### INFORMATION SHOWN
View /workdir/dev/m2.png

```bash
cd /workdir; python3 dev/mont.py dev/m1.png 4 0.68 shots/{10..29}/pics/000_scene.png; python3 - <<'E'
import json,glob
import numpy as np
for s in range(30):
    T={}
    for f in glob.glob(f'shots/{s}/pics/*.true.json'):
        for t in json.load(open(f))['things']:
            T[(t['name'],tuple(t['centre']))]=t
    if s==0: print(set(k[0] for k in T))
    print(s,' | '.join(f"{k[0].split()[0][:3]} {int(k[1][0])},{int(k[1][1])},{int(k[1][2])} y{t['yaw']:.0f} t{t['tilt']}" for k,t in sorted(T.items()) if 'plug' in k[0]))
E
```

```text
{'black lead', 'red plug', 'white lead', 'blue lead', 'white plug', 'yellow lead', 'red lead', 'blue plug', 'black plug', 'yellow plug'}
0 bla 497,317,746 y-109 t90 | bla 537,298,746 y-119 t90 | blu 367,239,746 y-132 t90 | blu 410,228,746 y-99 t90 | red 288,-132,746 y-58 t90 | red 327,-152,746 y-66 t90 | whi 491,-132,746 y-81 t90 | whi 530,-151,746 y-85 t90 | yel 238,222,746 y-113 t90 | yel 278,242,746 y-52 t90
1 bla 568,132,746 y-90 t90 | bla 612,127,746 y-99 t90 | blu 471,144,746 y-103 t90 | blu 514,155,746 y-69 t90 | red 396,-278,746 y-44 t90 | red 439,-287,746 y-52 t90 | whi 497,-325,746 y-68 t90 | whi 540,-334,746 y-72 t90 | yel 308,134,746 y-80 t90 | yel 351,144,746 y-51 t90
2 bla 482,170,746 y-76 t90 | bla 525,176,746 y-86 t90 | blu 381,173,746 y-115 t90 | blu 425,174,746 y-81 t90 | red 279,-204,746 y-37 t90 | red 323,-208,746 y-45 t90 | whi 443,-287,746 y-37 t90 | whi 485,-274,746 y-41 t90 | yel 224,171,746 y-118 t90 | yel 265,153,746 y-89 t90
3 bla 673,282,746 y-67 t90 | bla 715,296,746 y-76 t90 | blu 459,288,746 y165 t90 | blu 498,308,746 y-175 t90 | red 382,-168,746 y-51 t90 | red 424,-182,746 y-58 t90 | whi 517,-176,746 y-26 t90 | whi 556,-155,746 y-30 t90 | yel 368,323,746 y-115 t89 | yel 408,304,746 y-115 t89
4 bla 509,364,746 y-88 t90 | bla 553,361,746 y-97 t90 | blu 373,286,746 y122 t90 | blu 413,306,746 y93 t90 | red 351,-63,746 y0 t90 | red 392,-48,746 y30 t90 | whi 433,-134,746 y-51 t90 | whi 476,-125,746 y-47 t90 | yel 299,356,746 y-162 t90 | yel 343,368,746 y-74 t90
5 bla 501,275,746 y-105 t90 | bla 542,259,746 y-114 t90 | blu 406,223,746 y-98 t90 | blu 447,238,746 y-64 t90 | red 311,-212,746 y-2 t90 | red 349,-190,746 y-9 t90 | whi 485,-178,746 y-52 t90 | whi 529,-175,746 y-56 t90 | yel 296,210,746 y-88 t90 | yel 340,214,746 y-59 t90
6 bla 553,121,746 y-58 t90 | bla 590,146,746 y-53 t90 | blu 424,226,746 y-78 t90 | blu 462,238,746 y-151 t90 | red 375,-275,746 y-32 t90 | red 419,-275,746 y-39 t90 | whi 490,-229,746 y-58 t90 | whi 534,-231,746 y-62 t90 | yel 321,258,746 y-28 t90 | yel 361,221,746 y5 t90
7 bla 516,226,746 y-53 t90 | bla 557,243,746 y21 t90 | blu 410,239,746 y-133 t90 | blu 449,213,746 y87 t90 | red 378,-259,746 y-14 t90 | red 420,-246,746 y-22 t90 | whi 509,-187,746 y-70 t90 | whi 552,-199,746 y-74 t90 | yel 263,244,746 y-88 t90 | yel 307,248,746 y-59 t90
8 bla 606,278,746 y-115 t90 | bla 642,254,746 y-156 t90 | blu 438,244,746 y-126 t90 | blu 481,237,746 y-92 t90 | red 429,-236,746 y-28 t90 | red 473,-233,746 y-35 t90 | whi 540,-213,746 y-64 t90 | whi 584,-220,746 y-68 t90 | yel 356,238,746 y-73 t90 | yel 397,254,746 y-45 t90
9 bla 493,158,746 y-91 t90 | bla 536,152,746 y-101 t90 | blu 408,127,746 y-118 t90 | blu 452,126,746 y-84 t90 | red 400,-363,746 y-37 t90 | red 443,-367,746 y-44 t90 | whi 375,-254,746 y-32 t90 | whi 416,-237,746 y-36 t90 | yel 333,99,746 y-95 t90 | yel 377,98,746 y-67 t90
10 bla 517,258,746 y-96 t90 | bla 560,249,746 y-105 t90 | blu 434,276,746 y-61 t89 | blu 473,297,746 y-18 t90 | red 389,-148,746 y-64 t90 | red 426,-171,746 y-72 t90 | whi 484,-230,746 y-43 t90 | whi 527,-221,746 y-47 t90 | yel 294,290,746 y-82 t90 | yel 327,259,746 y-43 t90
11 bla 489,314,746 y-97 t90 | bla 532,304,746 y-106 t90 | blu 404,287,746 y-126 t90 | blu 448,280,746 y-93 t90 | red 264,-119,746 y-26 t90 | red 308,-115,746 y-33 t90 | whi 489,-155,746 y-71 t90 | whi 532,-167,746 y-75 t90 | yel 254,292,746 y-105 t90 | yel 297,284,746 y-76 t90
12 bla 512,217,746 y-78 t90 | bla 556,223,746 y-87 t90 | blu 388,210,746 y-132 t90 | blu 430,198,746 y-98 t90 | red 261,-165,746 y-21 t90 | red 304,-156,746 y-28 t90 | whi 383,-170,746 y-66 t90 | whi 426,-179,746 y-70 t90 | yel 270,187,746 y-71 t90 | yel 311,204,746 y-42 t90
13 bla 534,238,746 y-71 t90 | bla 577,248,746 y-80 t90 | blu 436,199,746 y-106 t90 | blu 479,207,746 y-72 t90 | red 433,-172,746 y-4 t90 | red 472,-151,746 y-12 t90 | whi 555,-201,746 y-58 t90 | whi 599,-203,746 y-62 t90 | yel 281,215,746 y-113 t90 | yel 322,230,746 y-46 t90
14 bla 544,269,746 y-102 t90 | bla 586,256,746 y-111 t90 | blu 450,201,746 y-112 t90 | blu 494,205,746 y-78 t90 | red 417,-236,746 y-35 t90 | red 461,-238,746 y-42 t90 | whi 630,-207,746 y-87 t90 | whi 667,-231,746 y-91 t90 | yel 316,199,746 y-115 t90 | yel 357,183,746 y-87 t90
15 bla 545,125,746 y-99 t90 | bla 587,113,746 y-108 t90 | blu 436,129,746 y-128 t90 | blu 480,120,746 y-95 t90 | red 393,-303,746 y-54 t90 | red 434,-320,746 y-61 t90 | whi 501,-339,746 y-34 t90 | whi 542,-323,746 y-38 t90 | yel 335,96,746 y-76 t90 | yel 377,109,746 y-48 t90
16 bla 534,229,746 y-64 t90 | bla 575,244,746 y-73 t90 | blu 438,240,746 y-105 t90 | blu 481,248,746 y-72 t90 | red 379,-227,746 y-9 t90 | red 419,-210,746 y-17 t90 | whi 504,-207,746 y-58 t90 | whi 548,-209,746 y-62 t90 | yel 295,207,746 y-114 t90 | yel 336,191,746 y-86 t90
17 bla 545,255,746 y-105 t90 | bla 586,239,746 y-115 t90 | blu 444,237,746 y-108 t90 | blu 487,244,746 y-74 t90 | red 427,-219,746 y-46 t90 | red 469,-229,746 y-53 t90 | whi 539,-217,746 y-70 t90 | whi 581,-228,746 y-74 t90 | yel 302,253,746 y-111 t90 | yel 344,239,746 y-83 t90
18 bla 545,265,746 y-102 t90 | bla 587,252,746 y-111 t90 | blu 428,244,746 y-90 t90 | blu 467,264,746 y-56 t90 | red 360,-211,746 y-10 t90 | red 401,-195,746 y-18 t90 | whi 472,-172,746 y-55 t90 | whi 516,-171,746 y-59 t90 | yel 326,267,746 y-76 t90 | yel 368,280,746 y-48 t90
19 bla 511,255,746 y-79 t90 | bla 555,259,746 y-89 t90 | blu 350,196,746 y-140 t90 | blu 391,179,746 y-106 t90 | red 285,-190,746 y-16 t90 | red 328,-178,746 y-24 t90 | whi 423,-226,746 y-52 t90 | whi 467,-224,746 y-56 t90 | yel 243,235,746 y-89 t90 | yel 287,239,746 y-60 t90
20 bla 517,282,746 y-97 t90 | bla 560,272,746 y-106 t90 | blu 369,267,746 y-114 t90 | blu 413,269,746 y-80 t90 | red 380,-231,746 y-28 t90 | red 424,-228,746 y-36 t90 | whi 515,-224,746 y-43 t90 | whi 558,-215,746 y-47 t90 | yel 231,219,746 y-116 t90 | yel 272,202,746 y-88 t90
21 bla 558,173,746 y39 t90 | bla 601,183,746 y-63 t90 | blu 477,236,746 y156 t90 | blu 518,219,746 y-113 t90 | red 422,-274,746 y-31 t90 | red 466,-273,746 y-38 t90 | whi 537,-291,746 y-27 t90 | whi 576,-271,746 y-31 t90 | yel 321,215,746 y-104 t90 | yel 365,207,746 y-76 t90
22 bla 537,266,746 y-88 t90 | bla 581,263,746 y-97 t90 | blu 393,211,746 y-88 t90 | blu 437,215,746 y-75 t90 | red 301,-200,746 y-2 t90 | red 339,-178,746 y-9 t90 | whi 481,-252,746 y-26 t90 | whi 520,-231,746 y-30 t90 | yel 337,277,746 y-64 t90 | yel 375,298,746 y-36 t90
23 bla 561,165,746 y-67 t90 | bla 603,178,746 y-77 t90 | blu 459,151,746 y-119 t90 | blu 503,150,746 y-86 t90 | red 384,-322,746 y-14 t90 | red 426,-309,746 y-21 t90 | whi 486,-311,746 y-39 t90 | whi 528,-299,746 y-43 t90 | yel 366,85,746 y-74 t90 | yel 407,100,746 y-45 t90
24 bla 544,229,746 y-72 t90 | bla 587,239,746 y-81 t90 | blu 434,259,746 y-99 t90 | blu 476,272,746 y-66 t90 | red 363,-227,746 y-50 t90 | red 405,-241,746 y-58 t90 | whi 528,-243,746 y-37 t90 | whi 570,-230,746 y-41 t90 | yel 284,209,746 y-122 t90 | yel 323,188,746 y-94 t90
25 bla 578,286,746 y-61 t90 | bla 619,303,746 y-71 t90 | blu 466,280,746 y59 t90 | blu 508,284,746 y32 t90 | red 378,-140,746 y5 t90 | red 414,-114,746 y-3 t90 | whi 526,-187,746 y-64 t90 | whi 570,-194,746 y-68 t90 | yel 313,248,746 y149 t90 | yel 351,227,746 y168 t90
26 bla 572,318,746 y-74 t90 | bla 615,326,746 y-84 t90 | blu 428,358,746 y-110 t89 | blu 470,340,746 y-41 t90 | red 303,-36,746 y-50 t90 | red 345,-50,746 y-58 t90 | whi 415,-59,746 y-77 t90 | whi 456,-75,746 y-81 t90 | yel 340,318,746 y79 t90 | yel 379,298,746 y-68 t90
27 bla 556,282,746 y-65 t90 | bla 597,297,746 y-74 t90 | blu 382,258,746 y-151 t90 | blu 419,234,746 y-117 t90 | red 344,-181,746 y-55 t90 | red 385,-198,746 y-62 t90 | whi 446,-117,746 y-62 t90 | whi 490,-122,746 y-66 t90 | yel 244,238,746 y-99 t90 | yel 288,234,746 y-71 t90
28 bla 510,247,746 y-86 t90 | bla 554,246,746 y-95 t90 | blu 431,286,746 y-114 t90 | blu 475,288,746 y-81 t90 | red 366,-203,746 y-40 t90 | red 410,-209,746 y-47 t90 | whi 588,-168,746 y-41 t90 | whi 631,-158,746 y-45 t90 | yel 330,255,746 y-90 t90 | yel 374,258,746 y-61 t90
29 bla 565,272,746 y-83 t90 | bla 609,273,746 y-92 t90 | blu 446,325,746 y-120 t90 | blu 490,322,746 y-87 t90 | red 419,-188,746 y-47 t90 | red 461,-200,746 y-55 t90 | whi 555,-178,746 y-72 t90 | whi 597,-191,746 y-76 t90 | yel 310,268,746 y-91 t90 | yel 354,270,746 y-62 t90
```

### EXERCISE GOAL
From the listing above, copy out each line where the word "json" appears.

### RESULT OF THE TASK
import json,glob
    for f in glob.glob(f'shots/{s}/pics/*.true.json'):
        for t in json.load(open(f))['things']:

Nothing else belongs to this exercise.